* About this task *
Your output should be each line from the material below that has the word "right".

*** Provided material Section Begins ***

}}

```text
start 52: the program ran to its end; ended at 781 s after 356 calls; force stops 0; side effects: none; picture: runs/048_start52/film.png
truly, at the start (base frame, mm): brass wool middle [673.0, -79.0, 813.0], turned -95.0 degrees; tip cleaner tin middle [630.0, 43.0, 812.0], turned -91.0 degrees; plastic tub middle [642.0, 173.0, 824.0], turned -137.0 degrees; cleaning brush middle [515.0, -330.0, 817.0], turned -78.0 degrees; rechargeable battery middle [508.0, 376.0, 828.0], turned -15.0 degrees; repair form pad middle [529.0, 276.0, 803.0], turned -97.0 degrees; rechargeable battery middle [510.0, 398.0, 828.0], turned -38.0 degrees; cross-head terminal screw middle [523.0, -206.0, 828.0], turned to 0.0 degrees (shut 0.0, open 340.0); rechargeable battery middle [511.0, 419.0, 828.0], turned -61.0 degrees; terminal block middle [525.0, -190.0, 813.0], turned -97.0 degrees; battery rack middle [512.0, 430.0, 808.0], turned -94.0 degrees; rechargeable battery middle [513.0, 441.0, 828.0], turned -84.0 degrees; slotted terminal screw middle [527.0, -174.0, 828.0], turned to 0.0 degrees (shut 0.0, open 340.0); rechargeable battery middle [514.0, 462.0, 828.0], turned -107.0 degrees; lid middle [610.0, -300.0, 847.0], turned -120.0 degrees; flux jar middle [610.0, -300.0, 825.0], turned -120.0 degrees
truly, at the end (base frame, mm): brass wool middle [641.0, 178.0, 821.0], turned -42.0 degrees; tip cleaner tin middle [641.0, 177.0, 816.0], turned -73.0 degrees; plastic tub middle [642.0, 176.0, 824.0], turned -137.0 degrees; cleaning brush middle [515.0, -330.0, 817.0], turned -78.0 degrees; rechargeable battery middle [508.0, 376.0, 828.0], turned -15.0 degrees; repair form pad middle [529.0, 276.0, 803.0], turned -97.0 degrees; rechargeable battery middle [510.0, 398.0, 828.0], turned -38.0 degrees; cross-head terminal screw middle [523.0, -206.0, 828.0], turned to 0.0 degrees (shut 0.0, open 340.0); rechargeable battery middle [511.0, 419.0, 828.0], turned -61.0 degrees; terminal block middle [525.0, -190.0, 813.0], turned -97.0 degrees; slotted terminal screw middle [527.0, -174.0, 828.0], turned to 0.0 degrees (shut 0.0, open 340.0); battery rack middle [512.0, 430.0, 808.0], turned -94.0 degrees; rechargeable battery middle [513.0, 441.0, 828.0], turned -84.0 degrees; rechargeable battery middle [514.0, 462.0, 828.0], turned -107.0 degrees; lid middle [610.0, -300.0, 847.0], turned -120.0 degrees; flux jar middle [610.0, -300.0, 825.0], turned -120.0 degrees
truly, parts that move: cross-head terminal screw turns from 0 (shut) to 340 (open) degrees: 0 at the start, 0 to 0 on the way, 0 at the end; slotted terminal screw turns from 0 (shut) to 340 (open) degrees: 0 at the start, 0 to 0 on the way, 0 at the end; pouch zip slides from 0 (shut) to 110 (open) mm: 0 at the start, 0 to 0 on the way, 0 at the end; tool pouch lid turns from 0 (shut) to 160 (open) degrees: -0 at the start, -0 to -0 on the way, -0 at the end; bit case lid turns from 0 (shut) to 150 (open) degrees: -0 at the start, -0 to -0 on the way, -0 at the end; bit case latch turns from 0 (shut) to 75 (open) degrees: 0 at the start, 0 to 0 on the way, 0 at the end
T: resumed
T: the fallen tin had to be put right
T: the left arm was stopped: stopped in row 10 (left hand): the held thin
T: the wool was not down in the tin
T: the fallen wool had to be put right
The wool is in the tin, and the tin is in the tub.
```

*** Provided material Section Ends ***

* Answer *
T: the fallen tin had to be put right
T: the fallen wool had to be put right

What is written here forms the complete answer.